Hello @FelixKrueger,

I have updated the Trim-Galore code, to check for the version of python found in PATH, as this should be the python that cutadapt is using as well. I ran this in two separate conda environments one with python 2.7.12 and the other with python 3.6.3. In the case of python 2.x.x, the number of cores will be 1, where as with python 3.x.x, it will be what ever is supplied with -j or --cores, with the default being 1. I also implemented a check to see if pigz is installed on the machine. If it is, pigz will be used for all (de)compression with the number of cores supplied with -j or --cores. If pigz is not installed, gzip will be used instead.

After running some basic tests, it is clear that when pigz is installed and cutadapt is being run with python 3.x.x, that the speed is significant and will increase as the number of cores increases, it will eventually get bottlenecked writing to the disk (with a HDD anyway), but this depends on your drive. One thing to note: the percentage cpu is on the order of double what the cores are set to and this is a result of when the validated reads are being written to files, read 1 and read 2 are being written at the same time, this was the case in your version as well as you can see yours got up to 197% when writing. This could be fixed to do one after the other or do both with half the cores, although it isn't a priority for me as its very brief that this happens. (Also note I only ran each test once, so they are ROUGH estimates)


Previous Version: trim_galore.bak --illumina --phred33 --paired 1041.65s user 23.29s system 197% cpu 8:58.65 total 1 core: ./trim_galore --illumina --phred33 --paired 1131.33s user 29.28s system 199% cpu 9:41.36 total ./trim_galore -j 1 --illumina --phred33 --paired 1292.92s user 27.44s system 189% cpu 11:35.80 total 2 cores: ./trim_galore -j 2 --illumina --phred33 --paired 1151.00s user 25.60s system 394% cpu 4:58.07 total 4 cores: ./trim_galore -j 4 --illumina --phred33 --paired 1148.12s user 24.58s system 783% cpu 2:29.74 total 8 cores: ./trim_galore -j 8 --illumina --phred33 --paired 1349.19s user 32.62s system 1225% cpu 1:52.79 total

FelixKrueger commented 5 years ago

Hi @fjames003,

Thanks for your work on this yesterday. I have cloned your version and ran a few tests with it. Using pigz one can indeed achieve a nice level of speed-up, so it is probably really a worthwhile exercise.

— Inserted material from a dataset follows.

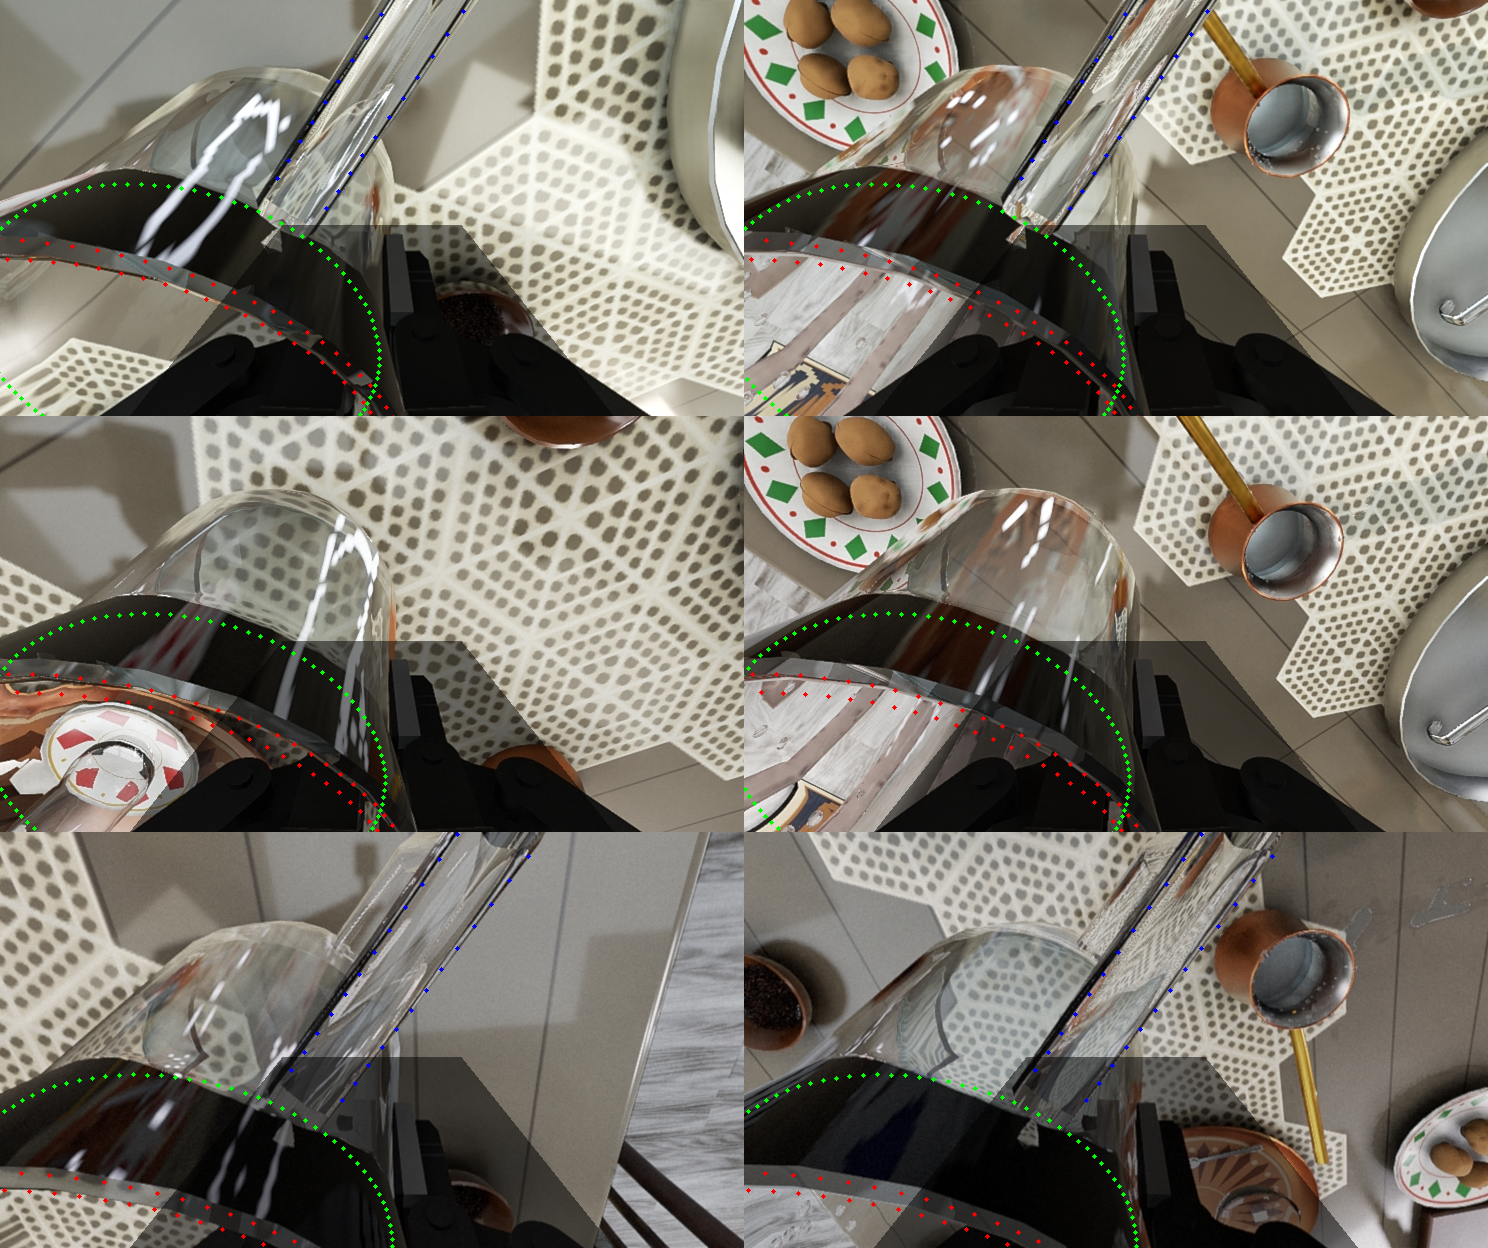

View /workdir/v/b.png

As it stands, your version is not working on our side because both tests for the version of Python and pigz are not doing what they need to be doing (e.g.: on our cluster, the command python will always run Python 2, and python3 will run Python 3).

I will nevertheless merge your version, and attempt to solve the remaining issues this afternoon. Thanks again! Felix

FelixKrueger commented 5 years ago

Hi Frankie,

I have tried to get the multi-core support so that it also works on our our cluster, and also for single-end files. I still need to do some testing but overall I am quite happy with its performance.

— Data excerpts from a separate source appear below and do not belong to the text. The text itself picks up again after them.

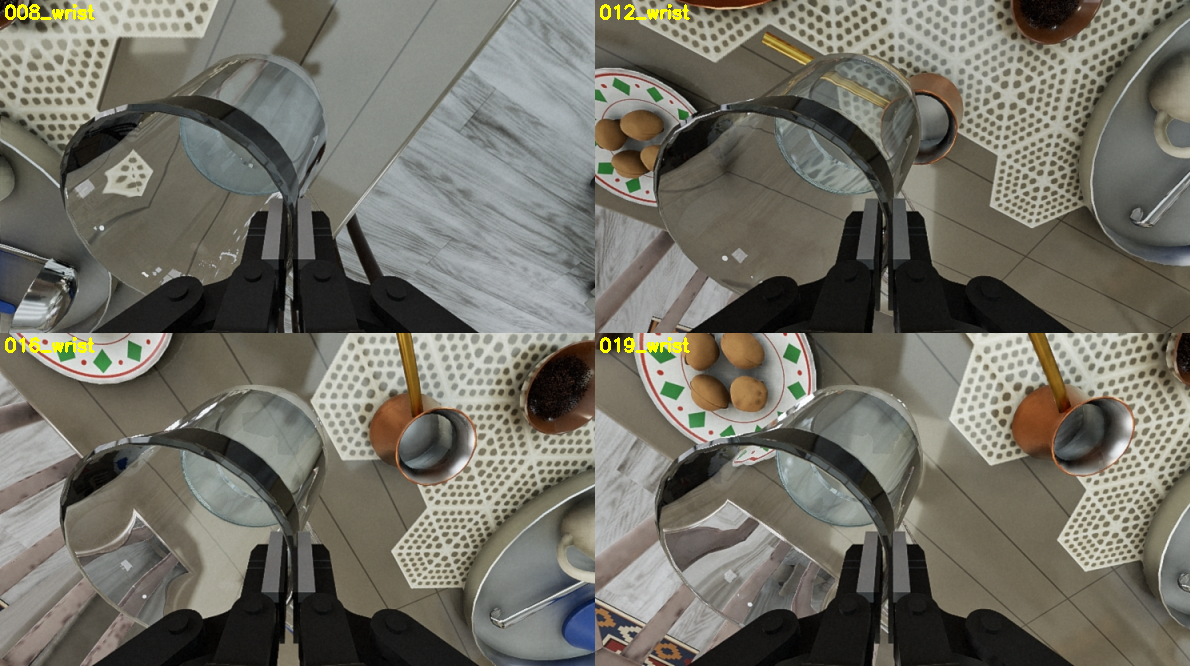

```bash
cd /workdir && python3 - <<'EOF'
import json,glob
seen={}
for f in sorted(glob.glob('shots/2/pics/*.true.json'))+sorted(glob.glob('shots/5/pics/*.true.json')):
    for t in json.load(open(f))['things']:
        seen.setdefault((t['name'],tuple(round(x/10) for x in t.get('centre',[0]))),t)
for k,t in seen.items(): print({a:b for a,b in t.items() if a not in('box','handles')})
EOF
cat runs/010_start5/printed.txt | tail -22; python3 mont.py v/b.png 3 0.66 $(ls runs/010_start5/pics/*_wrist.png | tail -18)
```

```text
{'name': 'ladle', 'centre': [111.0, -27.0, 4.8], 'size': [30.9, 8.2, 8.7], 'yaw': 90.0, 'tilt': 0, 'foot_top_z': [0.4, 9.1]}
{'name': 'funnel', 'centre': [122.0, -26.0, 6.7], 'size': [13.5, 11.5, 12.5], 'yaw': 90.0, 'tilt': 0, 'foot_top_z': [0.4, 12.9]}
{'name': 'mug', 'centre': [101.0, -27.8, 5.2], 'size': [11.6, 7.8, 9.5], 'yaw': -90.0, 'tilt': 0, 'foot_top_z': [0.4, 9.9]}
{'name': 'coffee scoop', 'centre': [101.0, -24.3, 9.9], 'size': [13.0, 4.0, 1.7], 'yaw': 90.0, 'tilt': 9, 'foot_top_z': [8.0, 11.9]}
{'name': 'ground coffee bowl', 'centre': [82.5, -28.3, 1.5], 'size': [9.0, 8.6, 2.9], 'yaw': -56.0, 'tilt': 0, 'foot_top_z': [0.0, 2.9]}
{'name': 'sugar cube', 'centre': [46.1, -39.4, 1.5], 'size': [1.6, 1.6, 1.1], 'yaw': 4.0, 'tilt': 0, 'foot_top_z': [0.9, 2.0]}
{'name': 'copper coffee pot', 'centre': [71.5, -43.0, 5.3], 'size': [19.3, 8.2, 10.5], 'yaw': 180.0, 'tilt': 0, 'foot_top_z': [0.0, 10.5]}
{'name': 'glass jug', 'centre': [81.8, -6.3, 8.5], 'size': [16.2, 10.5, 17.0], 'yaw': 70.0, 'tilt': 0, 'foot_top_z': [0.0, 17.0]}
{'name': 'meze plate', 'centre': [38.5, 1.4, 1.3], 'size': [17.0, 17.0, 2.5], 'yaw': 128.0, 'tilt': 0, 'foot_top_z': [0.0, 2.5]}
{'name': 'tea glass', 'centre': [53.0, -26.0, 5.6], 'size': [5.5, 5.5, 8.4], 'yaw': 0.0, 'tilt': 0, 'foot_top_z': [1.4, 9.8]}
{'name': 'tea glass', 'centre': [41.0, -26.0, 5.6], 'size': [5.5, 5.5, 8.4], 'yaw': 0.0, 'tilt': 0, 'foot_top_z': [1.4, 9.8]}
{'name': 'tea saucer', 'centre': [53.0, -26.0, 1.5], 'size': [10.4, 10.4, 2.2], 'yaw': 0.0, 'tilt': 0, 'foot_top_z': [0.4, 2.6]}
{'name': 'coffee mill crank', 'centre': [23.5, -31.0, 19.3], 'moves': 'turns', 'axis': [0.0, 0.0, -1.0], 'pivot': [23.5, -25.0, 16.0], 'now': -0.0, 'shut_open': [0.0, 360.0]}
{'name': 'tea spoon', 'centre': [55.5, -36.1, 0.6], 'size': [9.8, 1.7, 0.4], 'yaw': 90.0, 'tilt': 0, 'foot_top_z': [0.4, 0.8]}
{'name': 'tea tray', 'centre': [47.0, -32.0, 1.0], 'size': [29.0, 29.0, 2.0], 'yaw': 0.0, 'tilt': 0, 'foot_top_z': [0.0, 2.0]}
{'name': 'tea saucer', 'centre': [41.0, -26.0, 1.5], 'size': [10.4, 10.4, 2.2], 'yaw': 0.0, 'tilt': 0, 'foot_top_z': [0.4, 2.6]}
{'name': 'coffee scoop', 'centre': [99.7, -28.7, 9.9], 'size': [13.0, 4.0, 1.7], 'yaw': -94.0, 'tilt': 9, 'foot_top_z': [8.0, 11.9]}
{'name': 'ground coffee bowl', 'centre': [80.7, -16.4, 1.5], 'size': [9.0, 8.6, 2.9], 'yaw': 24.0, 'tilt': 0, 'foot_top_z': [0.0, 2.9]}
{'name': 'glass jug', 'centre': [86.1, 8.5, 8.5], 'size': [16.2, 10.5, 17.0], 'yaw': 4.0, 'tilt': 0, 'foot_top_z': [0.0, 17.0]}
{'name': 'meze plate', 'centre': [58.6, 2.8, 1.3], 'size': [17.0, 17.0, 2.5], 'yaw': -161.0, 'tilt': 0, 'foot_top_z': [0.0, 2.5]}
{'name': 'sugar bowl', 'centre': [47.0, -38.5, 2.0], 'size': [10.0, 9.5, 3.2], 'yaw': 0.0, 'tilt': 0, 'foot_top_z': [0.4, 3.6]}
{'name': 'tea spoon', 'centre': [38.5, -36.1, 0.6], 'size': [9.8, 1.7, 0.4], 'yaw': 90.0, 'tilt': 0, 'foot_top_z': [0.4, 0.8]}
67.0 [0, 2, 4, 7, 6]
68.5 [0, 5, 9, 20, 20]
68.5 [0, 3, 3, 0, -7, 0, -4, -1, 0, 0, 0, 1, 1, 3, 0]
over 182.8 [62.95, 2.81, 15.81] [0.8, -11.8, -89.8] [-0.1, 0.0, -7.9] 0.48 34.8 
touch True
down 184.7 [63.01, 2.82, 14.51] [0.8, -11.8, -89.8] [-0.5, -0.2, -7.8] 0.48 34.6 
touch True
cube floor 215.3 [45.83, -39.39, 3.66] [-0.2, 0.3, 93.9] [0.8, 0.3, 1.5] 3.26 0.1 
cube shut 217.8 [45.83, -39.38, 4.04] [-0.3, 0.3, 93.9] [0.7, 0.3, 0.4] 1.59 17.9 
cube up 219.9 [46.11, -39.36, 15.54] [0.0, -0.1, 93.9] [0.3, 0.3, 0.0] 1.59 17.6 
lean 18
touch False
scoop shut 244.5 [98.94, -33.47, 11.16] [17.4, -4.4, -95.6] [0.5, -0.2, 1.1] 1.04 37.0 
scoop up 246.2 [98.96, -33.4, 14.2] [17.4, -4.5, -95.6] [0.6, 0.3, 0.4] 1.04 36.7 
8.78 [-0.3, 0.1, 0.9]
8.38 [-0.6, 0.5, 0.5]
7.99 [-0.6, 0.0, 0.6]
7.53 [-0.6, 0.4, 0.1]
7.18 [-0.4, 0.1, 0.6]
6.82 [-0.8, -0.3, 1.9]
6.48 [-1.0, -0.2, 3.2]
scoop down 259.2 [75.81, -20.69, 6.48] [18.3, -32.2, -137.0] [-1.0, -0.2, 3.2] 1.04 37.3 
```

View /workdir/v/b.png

Would you mind cloning the latest dev version and letting me know if it also works in your hands?

Thanks, Felix

fjames003 commented 5 years ago

Hi @FelixKrueger,

I like your idea of grabbing the shebang from the top of the cutadapt executable and using that to get the version! I will go ahead and clone the dev version and give it a test on our machine and let you know how it goes.

Thanks Frankie

radlinsky commented 5 years ago

@FelixKrueger @fjames003 what was the verdict? (scoots to edge of my seat)

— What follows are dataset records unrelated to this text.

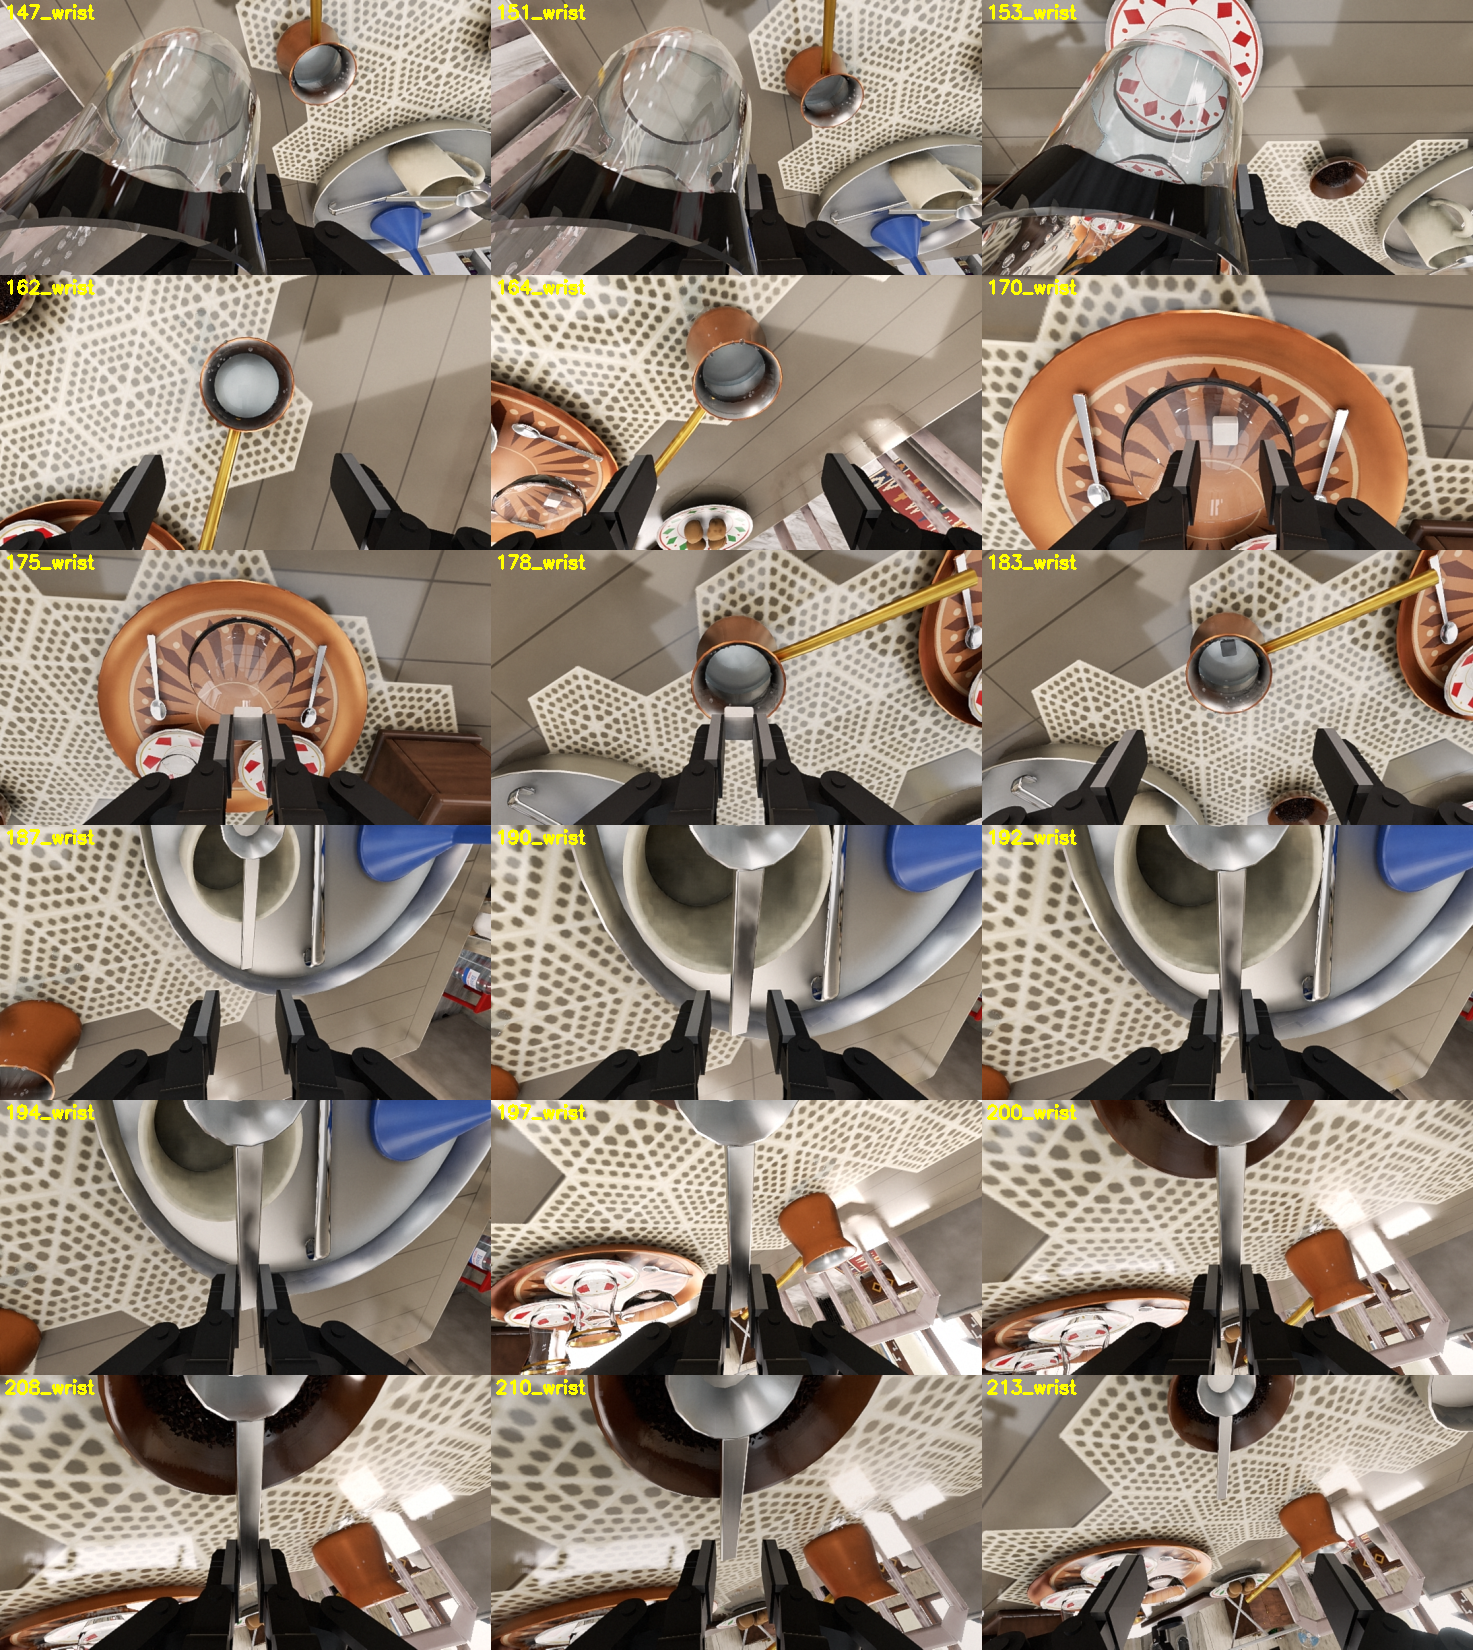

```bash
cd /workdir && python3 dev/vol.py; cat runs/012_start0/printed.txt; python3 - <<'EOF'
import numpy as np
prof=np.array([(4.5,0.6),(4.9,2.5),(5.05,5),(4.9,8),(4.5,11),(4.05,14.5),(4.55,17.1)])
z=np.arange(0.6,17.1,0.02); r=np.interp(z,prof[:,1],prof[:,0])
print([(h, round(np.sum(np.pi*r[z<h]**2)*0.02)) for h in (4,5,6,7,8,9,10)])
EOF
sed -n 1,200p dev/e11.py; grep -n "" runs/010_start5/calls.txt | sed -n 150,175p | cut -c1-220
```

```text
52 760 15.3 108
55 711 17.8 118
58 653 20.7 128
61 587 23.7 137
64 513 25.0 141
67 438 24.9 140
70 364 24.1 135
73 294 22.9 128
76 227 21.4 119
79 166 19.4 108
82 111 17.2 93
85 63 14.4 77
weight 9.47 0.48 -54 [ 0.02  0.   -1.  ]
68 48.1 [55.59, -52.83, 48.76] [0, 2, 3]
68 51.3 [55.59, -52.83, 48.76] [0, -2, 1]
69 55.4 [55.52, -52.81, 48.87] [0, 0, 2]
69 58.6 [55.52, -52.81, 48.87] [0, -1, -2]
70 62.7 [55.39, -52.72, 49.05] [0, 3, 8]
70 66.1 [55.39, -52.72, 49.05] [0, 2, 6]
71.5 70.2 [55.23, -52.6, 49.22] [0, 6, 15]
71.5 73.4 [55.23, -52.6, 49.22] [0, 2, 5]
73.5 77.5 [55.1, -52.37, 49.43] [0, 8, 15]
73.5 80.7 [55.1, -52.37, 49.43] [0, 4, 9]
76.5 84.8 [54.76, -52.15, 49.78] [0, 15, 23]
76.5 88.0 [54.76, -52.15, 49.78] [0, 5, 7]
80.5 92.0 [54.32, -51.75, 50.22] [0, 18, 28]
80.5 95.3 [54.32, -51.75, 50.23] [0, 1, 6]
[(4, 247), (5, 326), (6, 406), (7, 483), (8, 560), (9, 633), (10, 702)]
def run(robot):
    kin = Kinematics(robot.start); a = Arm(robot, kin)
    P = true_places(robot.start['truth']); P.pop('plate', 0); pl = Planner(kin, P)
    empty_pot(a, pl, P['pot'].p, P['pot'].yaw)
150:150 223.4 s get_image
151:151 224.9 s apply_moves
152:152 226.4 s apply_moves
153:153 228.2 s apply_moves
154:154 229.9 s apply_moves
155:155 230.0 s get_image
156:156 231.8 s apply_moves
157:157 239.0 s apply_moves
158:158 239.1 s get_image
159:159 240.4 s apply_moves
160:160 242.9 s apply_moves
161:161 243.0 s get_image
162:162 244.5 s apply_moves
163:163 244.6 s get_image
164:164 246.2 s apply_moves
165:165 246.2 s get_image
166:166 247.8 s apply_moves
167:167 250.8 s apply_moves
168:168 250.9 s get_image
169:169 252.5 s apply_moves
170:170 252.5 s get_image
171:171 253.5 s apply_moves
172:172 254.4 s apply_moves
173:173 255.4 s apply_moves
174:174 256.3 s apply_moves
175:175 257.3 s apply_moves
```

FelixKrueger commented 5 years ago

Hmm let me see. It works? It is fast(er)?

If you want it to also deal well with Cutadapt versions from 2011, I would suggest you get the current dev version (v0.6.1_dev).

fjames003 commented 5 years ago

@FelixKrueger, don't you love having to handle people who are using 8 year old versions of cutadapt?

@radlinsky, The verdict was that the multicore support increased the performance quite a bit. If you are running on a machine with multiple cores or a cluster, I would definitely take advantage of this. Just make sure you have pigz installed otherwise gzip will be a huge bottleneck, and I would update to the latest cutadapt as they have made some substantial improvements over the years.